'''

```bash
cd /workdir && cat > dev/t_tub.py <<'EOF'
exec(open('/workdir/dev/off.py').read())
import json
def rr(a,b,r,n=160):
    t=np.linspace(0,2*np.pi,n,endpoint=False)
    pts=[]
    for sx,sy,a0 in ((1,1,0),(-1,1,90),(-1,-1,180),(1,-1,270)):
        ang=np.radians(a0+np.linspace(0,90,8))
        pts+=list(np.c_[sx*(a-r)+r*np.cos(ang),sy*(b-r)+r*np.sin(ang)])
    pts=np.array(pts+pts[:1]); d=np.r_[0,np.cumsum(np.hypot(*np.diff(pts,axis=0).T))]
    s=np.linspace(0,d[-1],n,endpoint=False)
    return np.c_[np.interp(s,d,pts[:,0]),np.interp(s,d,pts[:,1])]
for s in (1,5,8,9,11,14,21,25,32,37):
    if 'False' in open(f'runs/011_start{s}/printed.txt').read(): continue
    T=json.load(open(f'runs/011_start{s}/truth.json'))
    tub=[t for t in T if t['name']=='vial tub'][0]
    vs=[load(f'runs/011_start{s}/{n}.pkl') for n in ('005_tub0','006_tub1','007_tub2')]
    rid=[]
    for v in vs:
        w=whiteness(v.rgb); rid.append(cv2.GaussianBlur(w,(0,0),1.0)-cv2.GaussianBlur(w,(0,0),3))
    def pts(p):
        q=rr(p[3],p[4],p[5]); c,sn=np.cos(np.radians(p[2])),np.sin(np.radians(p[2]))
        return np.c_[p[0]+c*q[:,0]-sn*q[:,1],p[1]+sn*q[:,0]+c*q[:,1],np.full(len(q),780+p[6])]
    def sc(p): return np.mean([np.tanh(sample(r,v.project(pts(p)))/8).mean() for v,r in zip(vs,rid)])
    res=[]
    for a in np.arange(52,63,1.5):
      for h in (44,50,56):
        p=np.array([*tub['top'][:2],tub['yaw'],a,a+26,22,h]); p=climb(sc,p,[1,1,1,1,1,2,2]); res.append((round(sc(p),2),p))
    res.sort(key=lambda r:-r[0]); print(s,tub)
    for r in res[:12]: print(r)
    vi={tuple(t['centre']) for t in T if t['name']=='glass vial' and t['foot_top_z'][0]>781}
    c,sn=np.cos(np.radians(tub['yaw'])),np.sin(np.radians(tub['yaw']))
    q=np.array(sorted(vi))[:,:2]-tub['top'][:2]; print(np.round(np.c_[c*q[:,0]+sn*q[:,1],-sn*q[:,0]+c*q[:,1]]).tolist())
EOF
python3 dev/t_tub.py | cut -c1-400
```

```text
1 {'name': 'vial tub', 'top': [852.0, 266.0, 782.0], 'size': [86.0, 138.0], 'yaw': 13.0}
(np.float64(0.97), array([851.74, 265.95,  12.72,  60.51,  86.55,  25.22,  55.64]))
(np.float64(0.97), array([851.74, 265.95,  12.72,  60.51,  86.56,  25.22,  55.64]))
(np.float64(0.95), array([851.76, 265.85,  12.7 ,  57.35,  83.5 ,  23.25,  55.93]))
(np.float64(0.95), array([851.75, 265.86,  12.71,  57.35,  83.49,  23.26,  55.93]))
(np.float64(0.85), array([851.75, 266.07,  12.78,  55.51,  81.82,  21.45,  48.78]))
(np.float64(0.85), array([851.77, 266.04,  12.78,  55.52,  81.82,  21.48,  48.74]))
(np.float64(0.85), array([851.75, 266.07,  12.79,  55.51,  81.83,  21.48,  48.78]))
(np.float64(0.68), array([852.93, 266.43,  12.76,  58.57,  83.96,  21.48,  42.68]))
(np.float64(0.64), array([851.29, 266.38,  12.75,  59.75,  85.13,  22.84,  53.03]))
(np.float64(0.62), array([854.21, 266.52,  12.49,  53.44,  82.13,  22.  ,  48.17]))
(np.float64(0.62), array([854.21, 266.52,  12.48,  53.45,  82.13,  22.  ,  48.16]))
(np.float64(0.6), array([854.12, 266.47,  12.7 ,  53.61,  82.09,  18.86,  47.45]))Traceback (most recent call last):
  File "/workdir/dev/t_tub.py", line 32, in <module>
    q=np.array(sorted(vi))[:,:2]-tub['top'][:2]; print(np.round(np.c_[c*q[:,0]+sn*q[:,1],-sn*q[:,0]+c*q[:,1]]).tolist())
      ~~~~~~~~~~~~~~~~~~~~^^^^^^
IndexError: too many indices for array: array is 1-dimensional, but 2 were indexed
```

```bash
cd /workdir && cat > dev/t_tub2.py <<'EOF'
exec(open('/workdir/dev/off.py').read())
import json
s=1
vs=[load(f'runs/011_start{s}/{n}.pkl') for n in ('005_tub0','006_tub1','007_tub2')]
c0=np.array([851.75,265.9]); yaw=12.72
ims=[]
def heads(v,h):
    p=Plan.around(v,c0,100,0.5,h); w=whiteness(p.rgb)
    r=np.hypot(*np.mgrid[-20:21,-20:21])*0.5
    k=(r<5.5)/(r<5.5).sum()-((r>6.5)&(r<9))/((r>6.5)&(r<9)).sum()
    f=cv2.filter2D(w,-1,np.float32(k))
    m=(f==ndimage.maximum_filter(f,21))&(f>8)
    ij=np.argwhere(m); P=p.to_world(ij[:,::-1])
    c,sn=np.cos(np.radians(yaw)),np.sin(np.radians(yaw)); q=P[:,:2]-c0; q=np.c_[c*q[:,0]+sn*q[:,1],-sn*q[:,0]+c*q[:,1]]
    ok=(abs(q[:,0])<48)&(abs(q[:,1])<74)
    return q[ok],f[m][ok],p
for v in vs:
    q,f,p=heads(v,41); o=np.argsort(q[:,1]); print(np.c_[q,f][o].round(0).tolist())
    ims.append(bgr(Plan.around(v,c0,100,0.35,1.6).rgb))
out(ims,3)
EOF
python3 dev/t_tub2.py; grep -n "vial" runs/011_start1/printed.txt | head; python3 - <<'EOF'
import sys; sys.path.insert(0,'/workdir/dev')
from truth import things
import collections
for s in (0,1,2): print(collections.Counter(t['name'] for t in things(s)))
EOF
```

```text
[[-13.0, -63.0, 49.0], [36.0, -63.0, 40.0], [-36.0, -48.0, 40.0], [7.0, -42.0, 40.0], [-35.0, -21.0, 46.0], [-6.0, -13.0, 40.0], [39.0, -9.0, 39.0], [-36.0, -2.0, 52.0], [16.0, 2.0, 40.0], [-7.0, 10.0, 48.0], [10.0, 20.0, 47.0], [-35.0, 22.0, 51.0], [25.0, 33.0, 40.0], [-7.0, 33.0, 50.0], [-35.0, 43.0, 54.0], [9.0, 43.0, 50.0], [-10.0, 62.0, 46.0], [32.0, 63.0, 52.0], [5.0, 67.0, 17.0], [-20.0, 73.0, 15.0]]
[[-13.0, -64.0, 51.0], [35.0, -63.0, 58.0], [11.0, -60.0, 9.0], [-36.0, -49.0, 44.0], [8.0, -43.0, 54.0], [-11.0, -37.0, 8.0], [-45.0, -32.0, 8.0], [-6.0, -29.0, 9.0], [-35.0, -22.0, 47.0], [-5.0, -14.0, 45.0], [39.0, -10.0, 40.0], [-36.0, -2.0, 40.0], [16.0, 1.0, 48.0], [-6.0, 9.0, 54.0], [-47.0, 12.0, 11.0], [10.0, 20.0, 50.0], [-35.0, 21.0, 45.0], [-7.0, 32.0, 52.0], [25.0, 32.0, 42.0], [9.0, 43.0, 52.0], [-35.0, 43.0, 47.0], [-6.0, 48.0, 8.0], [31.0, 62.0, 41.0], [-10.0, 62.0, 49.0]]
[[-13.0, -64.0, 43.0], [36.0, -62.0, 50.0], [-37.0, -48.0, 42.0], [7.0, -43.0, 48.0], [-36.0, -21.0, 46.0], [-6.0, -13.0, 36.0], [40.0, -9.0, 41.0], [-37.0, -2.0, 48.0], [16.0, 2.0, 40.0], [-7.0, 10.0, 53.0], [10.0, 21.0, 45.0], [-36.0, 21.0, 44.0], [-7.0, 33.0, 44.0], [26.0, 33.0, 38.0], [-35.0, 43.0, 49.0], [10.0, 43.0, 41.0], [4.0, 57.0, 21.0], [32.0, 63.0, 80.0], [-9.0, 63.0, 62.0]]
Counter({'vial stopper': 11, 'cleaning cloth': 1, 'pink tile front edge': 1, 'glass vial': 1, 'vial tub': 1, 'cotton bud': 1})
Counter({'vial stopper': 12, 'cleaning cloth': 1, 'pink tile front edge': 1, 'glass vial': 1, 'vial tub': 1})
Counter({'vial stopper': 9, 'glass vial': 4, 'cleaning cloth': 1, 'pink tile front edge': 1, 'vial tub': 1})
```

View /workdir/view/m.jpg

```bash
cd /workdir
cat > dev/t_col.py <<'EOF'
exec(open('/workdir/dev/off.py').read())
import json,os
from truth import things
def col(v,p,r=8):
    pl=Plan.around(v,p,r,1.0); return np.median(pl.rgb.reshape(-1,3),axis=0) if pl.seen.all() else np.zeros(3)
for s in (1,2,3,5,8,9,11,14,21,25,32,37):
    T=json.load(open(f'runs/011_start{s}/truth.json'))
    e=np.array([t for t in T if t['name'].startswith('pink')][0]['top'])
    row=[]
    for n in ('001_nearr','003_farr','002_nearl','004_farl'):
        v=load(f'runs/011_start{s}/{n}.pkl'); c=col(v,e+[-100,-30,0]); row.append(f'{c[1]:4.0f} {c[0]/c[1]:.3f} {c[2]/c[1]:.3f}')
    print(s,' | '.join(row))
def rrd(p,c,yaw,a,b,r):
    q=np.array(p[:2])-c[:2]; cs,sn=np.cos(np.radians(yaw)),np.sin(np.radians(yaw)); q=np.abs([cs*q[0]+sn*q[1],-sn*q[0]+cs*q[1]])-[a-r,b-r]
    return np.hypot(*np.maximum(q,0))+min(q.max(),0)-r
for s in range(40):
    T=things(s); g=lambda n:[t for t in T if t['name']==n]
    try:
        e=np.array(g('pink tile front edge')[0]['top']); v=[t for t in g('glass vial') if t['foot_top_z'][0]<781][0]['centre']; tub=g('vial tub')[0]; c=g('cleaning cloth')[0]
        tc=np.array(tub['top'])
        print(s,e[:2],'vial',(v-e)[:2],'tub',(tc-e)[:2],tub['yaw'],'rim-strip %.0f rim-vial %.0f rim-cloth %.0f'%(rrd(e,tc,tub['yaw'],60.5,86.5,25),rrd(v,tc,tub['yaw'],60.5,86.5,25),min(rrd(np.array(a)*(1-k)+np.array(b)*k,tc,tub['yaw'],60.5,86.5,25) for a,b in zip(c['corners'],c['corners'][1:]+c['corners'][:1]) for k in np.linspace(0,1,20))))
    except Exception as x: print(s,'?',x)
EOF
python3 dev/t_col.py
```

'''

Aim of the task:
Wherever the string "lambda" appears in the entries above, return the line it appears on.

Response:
    res.sort(key=lambda r:-r[0]); print(s,tub)
    T=things(s); g=lambda n:[t for t in T if t['name']==n]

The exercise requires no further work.